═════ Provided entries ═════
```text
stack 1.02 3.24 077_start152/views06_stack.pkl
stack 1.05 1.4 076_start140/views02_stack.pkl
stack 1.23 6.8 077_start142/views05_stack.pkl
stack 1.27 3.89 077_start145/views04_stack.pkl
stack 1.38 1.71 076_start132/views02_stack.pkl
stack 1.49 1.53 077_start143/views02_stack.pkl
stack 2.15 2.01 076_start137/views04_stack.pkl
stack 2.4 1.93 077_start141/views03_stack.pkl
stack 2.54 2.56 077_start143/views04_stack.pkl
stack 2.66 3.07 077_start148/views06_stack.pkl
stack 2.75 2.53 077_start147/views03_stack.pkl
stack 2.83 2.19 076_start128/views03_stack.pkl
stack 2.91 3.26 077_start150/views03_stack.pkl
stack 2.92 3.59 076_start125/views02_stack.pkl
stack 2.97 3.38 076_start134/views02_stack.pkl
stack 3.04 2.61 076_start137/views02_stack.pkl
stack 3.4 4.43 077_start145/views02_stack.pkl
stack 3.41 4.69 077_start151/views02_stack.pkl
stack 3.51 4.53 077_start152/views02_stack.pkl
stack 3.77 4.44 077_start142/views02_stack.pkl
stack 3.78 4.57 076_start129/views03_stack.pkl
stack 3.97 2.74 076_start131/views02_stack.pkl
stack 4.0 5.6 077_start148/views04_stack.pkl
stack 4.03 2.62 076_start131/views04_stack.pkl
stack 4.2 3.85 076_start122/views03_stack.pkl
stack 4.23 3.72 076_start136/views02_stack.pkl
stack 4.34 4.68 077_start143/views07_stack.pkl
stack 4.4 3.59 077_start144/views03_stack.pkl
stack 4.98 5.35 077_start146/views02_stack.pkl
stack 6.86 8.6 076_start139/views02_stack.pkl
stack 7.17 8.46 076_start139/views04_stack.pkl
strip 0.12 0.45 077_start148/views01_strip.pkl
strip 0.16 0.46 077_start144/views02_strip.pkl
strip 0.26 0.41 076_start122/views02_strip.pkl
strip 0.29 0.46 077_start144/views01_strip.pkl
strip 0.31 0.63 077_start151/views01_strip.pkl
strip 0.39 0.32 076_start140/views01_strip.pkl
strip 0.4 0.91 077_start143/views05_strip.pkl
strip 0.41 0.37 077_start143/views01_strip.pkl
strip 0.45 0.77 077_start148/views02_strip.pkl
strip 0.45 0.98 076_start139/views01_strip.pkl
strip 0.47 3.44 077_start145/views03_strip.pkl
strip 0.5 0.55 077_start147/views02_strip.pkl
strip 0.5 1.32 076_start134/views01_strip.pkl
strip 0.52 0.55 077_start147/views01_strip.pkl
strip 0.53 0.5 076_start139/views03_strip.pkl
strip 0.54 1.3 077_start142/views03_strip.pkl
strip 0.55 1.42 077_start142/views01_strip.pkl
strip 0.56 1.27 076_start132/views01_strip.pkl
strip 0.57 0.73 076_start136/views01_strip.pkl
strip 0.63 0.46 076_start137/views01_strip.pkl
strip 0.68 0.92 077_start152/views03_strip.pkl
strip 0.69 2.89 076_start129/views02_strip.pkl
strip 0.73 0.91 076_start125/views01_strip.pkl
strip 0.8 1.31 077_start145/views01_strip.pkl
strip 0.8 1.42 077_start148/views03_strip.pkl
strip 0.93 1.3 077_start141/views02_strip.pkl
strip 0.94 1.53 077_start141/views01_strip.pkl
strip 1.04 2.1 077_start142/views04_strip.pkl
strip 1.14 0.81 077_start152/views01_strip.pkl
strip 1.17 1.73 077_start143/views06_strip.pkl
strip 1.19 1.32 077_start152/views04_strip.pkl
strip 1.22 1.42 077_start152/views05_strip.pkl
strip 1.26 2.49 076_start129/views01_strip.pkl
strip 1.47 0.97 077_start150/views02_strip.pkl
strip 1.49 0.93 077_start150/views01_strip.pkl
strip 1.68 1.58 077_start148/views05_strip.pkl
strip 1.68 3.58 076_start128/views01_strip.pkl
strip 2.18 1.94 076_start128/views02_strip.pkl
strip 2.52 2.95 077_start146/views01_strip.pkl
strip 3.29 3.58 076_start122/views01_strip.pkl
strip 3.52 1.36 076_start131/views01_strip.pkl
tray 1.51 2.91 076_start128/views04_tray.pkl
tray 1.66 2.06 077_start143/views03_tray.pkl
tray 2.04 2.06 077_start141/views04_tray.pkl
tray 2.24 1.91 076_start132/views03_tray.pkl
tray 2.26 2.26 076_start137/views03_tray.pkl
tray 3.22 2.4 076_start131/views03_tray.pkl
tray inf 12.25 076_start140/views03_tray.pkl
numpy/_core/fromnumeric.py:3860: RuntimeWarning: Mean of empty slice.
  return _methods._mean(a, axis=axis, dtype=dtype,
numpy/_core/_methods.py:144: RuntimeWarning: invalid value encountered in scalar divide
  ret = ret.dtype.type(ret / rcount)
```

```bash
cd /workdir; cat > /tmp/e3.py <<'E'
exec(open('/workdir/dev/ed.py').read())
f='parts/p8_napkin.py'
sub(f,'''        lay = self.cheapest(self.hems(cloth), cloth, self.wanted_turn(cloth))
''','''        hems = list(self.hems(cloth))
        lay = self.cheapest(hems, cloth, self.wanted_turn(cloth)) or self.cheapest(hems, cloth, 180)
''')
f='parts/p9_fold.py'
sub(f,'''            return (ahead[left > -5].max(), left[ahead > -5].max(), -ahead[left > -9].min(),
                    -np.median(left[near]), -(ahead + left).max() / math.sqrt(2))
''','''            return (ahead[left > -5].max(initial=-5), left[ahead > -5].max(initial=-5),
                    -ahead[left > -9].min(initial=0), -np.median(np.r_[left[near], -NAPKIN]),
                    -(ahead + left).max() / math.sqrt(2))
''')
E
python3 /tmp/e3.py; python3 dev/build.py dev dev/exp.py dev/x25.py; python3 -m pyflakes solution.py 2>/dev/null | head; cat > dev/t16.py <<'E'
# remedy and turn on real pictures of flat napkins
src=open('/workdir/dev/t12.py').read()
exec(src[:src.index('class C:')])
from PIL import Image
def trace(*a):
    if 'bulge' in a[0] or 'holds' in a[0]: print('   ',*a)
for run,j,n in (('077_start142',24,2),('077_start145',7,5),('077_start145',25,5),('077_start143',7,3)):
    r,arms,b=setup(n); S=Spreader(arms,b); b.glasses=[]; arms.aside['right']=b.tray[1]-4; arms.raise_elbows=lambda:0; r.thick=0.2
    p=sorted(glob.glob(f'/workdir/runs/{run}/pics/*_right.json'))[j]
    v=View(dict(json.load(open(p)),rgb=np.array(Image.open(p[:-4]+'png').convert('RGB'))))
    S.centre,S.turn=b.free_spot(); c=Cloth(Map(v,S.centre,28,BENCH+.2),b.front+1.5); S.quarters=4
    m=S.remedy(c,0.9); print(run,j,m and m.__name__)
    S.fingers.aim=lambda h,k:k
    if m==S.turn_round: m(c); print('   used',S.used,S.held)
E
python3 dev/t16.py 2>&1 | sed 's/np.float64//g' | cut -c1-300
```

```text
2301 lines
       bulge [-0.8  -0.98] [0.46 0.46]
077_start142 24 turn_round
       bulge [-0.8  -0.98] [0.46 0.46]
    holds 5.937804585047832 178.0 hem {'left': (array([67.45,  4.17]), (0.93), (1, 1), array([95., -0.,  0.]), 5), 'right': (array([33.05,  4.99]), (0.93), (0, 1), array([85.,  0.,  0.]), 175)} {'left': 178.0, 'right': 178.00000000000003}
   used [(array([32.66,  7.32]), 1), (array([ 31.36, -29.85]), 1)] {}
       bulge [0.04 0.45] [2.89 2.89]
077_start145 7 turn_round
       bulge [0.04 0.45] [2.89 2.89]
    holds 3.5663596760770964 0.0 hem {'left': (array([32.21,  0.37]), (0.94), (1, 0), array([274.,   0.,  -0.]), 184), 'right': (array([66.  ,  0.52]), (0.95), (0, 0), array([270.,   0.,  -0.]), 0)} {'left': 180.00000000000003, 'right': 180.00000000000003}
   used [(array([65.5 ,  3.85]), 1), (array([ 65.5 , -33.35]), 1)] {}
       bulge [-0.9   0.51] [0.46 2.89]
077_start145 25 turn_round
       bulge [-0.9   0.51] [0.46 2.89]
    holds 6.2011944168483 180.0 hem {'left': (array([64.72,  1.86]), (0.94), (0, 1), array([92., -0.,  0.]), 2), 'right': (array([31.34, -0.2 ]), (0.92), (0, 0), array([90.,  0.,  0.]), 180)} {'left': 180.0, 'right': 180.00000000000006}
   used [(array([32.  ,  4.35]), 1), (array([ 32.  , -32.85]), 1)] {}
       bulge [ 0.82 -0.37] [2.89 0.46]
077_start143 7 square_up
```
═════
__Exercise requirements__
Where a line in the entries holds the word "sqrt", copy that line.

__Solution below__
                    -np.median(left[near]), -(ahead + left).max() / math.sqrt(2))
                    -(ahead + left).max() / math.sqrt(2))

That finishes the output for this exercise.